Ce ne fut, en réalité, qu'un épisode et
l'on s'aperçoit aujourd'hui que la concurrence moderne utilise avec
succès d'autres armes qu'une guerre des prix dangereuse pour les
entreprises ; par ailleurs, la compétition internationale sur
laquelle tant d'espoirs étaient fondés s'avère
n'être souvent qu'une circulation transfrontière des marchandises
entre les établissements des mêmes firmes. En définitive,
l'économie du marché ne joue qu'imparfaitement son rôle de
régulation des prix. La politique de réglementation des prix a
donc pour objectifs : la maîtrise de l'inflation et le
contrôle de la libre-concurrence.
a) La réglementation des prix, outil
anti-inflationniste
Au cours de l'histoire, les mesures gouvernementales prises
dans le domaine des prix se sont accumulés de l'empire romain à
nos jours.

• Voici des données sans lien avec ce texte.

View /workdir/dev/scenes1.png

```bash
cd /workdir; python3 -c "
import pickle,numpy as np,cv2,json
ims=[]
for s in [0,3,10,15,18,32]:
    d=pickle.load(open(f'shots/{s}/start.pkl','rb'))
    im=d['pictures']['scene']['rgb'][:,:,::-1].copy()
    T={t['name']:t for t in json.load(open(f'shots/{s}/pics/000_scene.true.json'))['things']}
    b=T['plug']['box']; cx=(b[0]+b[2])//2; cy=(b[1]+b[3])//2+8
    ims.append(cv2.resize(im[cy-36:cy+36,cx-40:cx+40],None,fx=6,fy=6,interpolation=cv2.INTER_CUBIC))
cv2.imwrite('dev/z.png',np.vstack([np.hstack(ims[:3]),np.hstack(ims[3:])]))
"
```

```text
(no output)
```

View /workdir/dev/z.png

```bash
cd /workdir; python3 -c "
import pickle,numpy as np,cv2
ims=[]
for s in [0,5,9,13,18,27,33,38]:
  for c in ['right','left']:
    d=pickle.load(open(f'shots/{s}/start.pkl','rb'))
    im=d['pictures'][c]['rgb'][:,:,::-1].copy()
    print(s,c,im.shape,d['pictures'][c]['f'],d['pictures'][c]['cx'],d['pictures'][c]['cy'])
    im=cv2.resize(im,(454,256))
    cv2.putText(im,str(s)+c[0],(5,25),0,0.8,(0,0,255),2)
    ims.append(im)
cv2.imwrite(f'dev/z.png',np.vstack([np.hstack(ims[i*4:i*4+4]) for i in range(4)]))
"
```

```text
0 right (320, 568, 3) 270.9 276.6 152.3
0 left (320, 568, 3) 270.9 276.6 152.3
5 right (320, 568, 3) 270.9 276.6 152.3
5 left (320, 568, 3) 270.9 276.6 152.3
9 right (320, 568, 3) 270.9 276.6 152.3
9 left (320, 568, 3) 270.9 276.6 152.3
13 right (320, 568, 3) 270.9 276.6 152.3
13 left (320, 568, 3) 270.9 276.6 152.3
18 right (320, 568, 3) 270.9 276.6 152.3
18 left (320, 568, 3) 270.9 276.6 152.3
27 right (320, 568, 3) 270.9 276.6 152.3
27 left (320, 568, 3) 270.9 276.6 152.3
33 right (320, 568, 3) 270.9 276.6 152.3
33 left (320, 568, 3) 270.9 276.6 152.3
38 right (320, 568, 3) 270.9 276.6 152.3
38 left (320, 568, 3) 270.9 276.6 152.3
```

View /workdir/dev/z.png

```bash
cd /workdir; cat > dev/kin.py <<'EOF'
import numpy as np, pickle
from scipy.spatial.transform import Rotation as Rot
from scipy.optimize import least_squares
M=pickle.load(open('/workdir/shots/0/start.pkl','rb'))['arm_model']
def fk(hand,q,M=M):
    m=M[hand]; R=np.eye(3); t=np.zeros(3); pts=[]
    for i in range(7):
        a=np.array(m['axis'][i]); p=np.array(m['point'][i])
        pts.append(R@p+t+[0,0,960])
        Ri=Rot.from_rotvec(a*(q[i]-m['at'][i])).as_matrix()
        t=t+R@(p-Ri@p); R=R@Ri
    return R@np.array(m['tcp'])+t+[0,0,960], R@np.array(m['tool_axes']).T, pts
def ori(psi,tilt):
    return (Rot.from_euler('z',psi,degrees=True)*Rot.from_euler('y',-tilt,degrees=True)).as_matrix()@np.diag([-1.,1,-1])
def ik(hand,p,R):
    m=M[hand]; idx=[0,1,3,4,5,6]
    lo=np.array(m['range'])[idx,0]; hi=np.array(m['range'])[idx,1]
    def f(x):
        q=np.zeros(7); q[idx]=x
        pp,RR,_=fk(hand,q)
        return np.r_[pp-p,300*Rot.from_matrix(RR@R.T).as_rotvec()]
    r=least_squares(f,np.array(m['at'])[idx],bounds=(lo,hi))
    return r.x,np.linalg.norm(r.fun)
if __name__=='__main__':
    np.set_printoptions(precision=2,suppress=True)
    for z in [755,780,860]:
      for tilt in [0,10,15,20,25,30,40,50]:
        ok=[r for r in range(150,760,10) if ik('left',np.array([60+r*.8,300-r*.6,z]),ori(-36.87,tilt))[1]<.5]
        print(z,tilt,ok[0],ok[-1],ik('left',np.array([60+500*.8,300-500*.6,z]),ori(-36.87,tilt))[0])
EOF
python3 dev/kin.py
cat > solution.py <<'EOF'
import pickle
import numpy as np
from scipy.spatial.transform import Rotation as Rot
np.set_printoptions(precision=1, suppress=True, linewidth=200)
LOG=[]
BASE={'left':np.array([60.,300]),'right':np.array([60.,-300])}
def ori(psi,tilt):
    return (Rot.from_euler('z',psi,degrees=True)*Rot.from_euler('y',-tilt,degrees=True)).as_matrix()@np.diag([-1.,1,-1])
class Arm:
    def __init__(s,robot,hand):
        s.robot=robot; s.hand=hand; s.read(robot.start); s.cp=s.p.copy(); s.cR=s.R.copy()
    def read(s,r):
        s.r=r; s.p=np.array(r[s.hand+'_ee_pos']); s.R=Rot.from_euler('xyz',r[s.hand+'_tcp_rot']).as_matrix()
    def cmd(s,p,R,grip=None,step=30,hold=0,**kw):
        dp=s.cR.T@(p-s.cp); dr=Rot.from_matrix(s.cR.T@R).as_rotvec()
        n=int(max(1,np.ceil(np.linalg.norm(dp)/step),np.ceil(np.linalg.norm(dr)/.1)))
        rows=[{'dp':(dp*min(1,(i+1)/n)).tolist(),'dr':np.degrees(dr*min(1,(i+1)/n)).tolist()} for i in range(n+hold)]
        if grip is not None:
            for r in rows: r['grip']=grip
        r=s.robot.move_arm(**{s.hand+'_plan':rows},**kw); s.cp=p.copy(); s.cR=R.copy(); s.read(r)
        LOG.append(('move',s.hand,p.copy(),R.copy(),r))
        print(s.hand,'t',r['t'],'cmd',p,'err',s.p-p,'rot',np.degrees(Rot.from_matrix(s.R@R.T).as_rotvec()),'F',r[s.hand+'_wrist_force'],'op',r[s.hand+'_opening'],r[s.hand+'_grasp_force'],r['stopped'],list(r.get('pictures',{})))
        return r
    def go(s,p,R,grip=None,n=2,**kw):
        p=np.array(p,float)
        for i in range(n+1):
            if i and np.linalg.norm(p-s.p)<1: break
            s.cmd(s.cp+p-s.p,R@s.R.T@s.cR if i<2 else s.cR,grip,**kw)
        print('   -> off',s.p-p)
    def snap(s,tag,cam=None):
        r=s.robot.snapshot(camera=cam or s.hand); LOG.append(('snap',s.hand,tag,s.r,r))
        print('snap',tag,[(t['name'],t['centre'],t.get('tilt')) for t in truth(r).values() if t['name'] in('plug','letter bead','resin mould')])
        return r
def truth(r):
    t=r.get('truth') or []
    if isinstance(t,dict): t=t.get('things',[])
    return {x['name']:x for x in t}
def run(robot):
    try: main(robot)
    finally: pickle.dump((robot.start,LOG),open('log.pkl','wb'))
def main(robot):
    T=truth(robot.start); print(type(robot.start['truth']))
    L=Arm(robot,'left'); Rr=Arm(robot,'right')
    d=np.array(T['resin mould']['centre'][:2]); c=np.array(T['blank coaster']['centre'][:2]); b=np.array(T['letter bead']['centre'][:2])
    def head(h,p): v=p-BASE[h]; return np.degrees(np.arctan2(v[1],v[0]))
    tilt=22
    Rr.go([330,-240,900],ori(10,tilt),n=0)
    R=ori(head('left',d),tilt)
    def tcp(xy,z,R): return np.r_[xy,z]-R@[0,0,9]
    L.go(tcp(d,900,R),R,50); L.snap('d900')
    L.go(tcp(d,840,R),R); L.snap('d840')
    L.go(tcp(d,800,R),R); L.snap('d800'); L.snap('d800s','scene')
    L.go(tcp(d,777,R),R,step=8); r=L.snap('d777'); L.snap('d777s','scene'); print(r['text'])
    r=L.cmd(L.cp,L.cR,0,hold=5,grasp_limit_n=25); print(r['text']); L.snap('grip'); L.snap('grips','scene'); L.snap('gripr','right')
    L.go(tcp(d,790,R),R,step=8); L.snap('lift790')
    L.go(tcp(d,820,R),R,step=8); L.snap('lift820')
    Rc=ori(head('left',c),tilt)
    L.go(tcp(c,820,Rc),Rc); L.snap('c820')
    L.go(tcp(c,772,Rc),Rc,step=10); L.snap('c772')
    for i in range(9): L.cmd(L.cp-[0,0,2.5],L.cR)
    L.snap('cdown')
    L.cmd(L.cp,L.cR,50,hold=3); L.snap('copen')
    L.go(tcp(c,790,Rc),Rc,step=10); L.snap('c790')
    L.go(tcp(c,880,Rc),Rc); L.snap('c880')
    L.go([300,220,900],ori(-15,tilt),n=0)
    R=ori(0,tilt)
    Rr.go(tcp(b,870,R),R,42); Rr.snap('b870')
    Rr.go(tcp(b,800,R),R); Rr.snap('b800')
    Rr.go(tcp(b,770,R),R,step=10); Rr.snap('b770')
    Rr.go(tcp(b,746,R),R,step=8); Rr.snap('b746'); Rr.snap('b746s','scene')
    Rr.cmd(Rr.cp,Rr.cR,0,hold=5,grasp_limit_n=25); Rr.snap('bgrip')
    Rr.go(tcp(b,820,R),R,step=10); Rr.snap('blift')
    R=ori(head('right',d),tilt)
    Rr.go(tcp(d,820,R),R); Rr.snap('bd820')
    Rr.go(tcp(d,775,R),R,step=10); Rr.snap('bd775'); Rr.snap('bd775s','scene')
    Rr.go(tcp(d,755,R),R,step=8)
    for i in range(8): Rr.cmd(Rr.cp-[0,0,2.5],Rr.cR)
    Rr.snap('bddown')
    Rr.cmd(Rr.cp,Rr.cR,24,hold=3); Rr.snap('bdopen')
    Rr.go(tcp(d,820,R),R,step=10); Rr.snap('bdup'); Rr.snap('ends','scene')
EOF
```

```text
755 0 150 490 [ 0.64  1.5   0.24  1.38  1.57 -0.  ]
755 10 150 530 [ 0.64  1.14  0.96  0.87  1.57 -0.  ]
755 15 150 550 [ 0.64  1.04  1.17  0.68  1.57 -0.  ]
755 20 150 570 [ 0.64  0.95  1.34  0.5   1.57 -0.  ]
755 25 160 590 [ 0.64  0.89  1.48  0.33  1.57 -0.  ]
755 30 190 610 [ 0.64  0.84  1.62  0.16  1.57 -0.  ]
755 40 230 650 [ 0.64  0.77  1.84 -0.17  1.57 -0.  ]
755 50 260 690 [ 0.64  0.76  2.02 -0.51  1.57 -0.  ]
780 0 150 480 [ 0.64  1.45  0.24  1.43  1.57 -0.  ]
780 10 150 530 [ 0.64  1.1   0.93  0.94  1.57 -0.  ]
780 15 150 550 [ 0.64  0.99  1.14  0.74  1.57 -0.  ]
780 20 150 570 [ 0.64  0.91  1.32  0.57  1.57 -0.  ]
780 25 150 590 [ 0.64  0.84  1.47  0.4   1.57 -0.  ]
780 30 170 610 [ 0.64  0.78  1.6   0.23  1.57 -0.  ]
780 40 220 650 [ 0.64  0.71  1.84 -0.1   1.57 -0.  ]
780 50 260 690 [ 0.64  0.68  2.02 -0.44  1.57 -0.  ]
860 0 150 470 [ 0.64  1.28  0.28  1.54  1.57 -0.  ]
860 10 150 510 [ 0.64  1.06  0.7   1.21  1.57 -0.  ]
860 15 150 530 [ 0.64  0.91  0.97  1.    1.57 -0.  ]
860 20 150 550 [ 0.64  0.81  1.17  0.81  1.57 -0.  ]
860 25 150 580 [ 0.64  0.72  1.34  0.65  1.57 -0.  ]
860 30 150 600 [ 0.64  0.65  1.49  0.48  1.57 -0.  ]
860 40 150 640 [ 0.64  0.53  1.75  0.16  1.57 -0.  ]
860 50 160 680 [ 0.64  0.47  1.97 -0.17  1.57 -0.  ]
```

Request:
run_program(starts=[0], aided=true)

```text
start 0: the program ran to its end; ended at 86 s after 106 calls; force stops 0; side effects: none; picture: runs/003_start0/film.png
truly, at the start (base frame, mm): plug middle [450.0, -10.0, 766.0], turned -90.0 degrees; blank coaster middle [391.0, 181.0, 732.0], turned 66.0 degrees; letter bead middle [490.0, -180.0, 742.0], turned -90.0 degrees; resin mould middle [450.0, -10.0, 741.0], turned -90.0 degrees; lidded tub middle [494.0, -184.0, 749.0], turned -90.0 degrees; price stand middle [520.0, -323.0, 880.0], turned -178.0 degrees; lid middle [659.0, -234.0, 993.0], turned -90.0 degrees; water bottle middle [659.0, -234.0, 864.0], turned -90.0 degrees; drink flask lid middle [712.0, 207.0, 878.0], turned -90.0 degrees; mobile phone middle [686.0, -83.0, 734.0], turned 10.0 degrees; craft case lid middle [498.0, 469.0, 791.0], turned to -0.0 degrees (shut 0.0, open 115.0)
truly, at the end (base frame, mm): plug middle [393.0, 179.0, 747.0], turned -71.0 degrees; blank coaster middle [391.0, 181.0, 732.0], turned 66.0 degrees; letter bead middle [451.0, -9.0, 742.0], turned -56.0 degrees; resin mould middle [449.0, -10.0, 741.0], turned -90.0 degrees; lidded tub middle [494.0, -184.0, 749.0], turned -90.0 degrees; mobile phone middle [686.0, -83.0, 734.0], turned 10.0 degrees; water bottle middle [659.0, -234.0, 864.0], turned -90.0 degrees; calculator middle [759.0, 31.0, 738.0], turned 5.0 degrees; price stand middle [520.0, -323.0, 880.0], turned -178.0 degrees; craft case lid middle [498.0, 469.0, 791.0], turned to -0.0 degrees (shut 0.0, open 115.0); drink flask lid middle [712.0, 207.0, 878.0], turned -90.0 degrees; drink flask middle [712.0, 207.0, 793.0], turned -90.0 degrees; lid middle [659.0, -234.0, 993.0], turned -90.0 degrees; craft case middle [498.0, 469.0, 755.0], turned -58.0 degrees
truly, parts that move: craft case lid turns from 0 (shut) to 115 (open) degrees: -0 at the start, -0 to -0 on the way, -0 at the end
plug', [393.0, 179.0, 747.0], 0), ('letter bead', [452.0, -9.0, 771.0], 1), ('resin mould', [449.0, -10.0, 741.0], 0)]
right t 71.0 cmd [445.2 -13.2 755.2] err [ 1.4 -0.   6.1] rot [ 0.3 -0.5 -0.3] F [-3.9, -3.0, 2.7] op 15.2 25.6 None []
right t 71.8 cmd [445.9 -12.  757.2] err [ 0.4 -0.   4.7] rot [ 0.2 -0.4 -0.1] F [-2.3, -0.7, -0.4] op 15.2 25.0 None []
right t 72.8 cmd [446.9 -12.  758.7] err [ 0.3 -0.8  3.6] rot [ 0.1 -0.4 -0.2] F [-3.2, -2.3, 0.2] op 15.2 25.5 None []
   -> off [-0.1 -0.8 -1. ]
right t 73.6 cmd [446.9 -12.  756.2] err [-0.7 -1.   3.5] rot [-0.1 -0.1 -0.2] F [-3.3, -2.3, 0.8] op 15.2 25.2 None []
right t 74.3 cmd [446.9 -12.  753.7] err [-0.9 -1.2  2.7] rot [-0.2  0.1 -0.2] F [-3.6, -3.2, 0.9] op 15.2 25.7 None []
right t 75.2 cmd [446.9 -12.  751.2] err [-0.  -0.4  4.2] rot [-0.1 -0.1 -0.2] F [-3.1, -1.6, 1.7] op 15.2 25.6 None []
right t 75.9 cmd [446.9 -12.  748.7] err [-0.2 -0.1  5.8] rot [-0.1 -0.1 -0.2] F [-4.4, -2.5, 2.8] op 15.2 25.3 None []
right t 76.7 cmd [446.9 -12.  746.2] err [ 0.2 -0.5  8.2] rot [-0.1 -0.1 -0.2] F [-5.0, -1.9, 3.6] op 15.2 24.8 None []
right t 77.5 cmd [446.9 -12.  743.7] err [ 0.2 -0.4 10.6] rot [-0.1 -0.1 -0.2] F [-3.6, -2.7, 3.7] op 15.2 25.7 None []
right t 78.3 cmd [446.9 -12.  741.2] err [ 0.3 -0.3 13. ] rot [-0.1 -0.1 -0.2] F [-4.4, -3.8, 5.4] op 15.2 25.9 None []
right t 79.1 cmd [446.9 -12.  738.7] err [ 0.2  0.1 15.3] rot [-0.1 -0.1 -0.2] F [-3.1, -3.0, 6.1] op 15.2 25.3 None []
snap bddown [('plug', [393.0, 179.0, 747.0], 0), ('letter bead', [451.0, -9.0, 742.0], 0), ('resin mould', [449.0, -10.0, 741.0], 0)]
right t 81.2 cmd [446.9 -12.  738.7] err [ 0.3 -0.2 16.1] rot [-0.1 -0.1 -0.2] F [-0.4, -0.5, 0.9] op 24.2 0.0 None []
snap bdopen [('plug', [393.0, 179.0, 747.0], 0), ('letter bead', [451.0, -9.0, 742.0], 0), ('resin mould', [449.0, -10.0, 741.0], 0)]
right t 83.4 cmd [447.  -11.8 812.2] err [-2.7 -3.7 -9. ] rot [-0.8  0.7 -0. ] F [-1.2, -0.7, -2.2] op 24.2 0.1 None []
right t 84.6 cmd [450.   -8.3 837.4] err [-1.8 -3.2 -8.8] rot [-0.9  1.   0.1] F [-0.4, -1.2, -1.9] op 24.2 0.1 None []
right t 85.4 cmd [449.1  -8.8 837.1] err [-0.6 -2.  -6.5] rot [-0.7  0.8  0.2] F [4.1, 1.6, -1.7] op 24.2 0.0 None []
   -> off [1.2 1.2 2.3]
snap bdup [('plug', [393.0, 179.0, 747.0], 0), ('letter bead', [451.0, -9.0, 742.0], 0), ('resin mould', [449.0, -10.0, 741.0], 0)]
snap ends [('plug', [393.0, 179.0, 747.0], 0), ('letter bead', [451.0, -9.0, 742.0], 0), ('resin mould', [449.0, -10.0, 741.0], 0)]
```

La libre détermination des prix reste cependant le rôle
des pouvoirs publics en cas de forte poussée inflationniste. Parmi les
techniques d'intervention, il convient de distinguer les mesures rigides des
mesures plus souples. Les premières peuvent prendre la forme d'un
blocage des prix, d'une taxation des prix (fixation d'un prix maximal), d'un
régime des prix encadrés autorisant la répercussion des
augmentations de coût, ou d'une fixation des marges, essentiellement dans
le domaine de la distribution. Les interventions plus souples sont
fondées sur une politique contractuelle des prix, la semi-liberté
ou liberté surveillée selon que les modifications de prix sont
soumises à une convention préalable, une demande d'autorisation
ou une simple information auprès de l'administration.